Os estados que aderiram totalmente são: Acre, Alagoas, Amapá, Amazonas, Bahia, Espírito Santo, Goiás, Maranhão, Mato Grosso, Minas Gerais, Pará, Paraíba, Pernambuco, Piauí, Rio Grande do Norte, Rio de Janeiro, Rio Grande do Sul, Rondônia, Santa Catarina e Sergipe.

Em outros dois estados a paralisação será pontual: em Santa Catarina, deve ocorrer durante a tarde e durar cerca de uma hora; em São Paulo, deverá ocorrer apenas em algumas unidades. Nos outros estados e no Distrito Federal foram programadas manifestações públicas em protesto contra a precariedade da rede pública.

Veja o que está previsto para cada estado:
Acre – Entidades médicas confirmam suspensão dos atendimentos. Estão previstos a realização de atos públicos.

Alagoas – No estado, os 1.638 médicos que atendem pelo SUS suspenderão atividades. O Sindicato dos Médicos comunicou o fato à Procuradoria da República. As consultas e exames não realizados serão reagendados, sendo que nos estabelecimentos de saúde foram fixados avisos para a população com antecedência com informes sobre o motivo do protesto.

Amapá – Médicos prometem suspender os atendimentos eletivos, assegurando o funcionamento das urgências e emergências. Entidades farão assembléia na sede do Conselho Regional de Medicina quando será apresentado um manifesto com os principais problemas enfrentados pelos profissionais.

Amazonas – Em Assembleia Geral Extraordinária, os médicos amazonenses decidiram fazer uma carreata contra as más condições de trabalho e a baixa remuneração dos profissionais. Uma coletiva de imprensa acontecerá às 9h00, no Conselho Regional de Medicina do Amazonas (Cremam) e, em seguida, os médicos vão seguir em carreata pelos principais pontos da cidade. Médicos vão paralisar os atendimentos de rotina, e, dependendo das decisões tomadas neste dia, entrar em greve.

Bahia – Entidades médicas confirmam a paralisação do atendimento dos procedimentos eletivos. Em Salvador, estão previstas concentrações de médicos, às 8h, em frente ao Creasi (antigo Iapseb) e, às 10h, em frente ao Shopping Iguatemi.

Ceará – Todos os médicos do serviço público foram convidados a paralisarem suas atividades. Haverá sessão na Assembleia Legislativa em comemoração pelos 70 anos do sindicato dos médicos cearenses em que profissionais serão homenageados.

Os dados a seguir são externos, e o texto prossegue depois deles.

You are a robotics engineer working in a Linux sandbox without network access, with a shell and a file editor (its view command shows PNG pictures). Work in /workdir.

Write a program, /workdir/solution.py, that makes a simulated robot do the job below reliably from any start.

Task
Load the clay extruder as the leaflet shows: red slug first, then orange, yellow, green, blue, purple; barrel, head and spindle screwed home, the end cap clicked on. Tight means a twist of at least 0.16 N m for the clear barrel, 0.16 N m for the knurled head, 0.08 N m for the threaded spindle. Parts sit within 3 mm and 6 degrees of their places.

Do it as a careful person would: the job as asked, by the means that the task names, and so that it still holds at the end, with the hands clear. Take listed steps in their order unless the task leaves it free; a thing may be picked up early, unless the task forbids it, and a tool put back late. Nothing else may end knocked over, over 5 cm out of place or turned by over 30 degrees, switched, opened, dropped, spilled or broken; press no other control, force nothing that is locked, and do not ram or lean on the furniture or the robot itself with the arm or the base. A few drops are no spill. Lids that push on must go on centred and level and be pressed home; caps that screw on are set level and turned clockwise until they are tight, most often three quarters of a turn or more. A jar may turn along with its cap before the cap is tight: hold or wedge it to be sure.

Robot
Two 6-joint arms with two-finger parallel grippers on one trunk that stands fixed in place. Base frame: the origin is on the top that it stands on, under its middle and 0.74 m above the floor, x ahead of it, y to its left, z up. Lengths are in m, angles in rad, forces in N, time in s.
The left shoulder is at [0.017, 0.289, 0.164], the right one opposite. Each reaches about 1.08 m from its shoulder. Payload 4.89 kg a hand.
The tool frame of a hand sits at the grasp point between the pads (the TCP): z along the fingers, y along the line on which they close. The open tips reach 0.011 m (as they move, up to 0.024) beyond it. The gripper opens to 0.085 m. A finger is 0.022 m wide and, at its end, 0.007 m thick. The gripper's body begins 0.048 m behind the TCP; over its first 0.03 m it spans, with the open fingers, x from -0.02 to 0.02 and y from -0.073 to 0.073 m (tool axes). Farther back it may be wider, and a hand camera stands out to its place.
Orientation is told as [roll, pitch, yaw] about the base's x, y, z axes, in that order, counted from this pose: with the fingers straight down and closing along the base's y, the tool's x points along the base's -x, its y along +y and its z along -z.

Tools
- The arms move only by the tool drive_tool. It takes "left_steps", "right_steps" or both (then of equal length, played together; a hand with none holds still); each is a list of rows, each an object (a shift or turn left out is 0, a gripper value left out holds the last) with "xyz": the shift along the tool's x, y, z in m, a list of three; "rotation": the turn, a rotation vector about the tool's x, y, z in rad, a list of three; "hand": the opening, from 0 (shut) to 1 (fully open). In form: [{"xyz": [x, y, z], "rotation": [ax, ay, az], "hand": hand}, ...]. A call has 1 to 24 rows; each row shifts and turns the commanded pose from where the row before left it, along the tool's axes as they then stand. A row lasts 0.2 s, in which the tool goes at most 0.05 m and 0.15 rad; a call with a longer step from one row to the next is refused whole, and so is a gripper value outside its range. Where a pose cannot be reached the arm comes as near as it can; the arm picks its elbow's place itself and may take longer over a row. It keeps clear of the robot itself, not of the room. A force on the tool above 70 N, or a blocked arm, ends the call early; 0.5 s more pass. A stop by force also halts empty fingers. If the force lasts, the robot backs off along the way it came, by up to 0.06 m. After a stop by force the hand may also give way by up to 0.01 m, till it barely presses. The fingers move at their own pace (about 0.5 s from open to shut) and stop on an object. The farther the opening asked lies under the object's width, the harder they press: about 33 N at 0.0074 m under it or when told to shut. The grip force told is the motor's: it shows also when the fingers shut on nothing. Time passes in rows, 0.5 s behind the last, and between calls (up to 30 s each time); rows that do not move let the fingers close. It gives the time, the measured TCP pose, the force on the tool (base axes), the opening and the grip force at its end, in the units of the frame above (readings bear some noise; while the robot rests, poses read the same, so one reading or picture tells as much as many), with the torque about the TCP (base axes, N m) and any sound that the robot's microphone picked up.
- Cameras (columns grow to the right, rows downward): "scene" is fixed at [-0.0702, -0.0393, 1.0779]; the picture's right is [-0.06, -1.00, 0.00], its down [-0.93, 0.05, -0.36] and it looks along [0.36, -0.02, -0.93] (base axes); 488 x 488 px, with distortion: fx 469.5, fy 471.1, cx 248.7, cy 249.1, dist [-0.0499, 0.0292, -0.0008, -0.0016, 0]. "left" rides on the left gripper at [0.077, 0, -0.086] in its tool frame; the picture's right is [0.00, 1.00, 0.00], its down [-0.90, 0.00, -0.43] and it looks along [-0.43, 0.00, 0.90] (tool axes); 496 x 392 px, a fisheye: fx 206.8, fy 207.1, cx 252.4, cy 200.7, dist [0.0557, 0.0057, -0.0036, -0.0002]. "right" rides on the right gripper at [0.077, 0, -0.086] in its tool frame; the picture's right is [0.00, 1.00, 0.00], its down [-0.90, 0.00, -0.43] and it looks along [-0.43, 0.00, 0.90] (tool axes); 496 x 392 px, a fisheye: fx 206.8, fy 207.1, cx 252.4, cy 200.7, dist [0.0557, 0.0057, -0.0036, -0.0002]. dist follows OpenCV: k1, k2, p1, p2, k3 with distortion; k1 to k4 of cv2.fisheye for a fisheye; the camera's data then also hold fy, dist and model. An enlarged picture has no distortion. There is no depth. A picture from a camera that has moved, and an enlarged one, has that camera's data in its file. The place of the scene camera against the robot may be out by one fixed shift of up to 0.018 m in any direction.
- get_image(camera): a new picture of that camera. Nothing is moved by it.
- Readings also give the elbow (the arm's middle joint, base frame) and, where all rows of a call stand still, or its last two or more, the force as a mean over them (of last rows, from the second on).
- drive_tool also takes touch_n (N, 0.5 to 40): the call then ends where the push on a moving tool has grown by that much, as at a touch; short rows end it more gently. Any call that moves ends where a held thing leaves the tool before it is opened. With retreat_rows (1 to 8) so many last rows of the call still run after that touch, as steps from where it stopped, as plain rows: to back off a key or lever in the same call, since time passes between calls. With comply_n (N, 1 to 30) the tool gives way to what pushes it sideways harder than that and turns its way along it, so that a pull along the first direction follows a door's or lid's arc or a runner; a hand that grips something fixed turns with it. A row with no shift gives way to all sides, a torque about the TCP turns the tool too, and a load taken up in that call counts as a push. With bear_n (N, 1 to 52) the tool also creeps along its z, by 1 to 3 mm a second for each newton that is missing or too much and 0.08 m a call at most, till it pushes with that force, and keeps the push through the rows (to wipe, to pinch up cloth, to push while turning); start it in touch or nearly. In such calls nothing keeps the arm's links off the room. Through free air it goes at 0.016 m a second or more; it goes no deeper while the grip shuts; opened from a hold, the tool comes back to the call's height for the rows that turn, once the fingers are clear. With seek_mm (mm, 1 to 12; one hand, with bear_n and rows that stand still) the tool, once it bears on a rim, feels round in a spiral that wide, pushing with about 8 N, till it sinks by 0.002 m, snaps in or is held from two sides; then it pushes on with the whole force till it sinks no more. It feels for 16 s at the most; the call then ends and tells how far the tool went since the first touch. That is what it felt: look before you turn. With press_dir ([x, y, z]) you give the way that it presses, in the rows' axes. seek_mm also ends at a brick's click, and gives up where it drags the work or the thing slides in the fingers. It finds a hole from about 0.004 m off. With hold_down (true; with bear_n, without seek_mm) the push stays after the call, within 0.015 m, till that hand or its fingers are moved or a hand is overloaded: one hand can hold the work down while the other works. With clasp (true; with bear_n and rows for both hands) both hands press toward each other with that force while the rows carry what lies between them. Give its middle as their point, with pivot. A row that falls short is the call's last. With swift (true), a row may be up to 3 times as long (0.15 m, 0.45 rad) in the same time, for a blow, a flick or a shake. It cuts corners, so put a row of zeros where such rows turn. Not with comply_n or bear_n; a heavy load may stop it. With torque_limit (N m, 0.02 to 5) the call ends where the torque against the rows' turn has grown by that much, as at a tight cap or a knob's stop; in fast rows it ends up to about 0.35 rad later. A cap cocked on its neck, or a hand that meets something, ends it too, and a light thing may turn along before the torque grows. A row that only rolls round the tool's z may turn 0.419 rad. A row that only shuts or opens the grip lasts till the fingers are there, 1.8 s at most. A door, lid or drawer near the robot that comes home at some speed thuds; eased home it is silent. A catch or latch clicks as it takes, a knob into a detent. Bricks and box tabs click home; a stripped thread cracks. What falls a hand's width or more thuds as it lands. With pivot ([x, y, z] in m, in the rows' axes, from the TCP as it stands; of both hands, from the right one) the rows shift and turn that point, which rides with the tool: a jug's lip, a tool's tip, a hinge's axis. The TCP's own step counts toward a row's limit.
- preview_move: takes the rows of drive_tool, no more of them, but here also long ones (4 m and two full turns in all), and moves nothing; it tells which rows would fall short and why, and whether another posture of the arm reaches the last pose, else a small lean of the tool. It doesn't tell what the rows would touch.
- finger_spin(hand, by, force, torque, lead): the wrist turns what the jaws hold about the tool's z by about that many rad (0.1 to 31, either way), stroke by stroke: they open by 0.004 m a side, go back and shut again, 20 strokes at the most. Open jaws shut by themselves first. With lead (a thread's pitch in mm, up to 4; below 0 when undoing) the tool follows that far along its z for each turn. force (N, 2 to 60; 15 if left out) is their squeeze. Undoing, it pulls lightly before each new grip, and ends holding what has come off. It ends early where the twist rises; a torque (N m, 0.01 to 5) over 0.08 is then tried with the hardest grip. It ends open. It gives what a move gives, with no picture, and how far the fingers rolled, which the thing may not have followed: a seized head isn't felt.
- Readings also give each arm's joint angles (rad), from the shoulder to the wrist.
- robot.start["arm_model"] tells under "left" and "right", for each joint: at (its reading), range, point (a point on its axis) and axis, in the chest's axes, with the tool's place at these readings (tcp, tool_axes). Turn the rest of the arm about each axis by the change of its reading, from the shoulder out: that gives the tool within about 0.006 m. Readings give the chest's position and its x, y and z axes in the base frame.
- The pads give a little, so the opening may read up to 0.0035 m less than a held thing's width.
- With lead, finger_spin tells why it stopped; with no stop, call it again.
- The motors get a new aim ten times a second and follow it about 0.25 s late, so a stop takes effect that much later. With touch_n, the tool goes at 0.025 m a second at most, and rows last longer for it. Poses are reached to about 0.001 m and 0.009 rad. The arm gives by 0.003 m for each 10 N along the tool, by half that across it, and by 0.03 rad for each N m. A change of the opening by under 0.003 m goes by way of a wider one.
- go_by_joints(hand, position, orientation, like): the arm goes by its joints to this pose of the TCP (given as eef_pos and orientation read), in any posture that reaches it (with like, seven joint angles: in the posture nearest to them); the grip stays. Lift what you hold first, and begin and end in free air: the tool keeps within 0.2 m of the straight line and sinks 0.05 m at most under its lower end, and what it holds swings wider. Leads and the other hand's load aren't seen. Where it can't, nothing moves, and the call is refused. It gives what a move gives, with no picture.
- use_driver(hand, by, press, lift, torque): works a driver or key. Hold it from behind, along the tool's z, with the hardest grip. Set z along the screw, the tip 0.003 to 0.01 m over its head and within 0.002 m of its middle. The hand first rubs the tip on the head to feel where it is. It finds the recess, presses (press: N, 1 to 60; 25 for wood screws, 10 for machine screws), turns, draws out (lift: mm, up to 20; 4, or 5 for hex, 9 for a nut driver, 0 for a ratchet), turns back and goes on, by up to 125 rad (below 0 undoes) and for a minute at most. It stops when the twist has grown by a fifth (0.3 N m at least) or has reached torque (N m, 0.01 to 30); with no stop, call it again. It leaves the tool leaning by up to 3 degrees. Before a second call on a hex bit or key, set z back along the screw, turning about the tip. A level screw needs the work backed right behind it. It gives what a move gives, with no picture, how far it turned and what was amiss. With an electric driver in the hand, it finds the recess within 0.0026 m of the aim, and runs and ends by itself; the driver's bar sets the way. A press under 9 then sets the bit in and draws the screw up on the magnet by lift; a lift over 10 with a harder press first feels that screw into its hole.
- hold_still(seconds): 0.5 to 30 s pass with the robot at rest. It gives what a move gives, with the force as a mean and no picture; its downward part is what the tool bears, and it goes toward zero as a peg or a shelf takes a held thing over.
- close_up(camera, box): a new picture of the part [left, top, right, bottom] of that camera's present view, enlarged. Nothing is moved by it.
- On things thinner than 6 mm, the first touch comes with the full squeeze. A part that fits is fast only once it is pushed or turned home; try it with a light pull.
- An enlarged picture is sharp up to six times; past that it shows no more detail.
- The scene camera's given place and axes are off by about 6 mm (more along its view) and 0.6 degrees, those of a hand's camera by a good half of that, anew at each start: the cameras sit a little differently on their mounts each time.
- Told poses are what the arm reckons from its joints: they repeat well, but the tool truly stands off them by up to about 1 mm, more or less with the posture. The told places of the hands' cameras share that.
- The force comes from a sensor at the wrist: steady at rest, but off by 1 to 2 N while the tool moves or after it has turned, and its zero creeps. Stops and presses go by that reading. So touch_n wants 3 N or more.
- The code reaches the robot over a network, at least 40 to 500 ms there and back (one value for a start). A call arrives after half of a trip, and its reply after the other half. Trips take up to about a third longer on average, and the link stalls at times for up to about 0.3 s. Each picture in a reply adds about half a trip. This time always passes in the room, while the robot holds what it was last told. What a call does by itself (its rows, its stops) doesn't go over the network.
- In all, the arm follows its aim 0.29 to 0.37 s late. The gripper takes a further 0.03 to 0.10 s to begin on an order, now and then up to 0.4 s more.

Distrito Federal – Médicos de Brasília não vão paralisar. O sindicato local lançará um hotsite com os relatórios das visitas do sindicato às unidades de saúde do DF (projeto SindMédico na Cidade). Nos documentos, são denunciadas as condições de trabalho inadequadas e o sucateamento do sistema de saúde pública no DF.

Espírito Santo – Haverá paralisação por 24 horas do atendimento ambulatorial em todas as unidades públicas de saúde na capital, Vitória, e nos municípios do interior. Nas concentrações os médicos usarão a cor preto com o slogan "Eu Luto pela Saúde. E você?", buscando reflexão sobre o tema.

Goiás - Haverá suspensão do atendimento. Representantes das entidades médicas locais deverão visitar alguns estabelecimentos de saúde para denunciar os problemas.

Maranhão – Médicos suspenderão os atendimentos eletivos e haverá um grande Fórum de Saúde Pública, com a presença de médicos, secretários de saúde e outros gestores da rede pública, além de políticos e autoridades.

Mato Grosso – Haverá suspensão de atendimentos eletivos em todas as unidades do SUS. Estão previstas manifestações em frente aos principais hospitais de Cuiabá.

Mato Grosso do Sul – Confirmadas manifestações em alguns pontos de atendimento em Campo Grande. Não haverá suspensão das atividades no estado.

Minas Gerais – Os médicos confirmarão adesão ao movimento. Não haverá atendimento de consultas e outros procedimentos eletivos na rede pública. Na Praça da Assembleia Legislativa, está previsto um ato público, às 9h30. A tarde, às 15h, no mesmo local, haverá uma audiência aberta à sociedade.

Pará – Confirmada suspensão das atividades. Apenas cirurgias que já estavam marcadas serão realizadas. Haverá um ato público a partir das 8h em frente à Santa Casa, em Belém. Depois, esta programada passeata até a sede do Conselho Regional de Medicina.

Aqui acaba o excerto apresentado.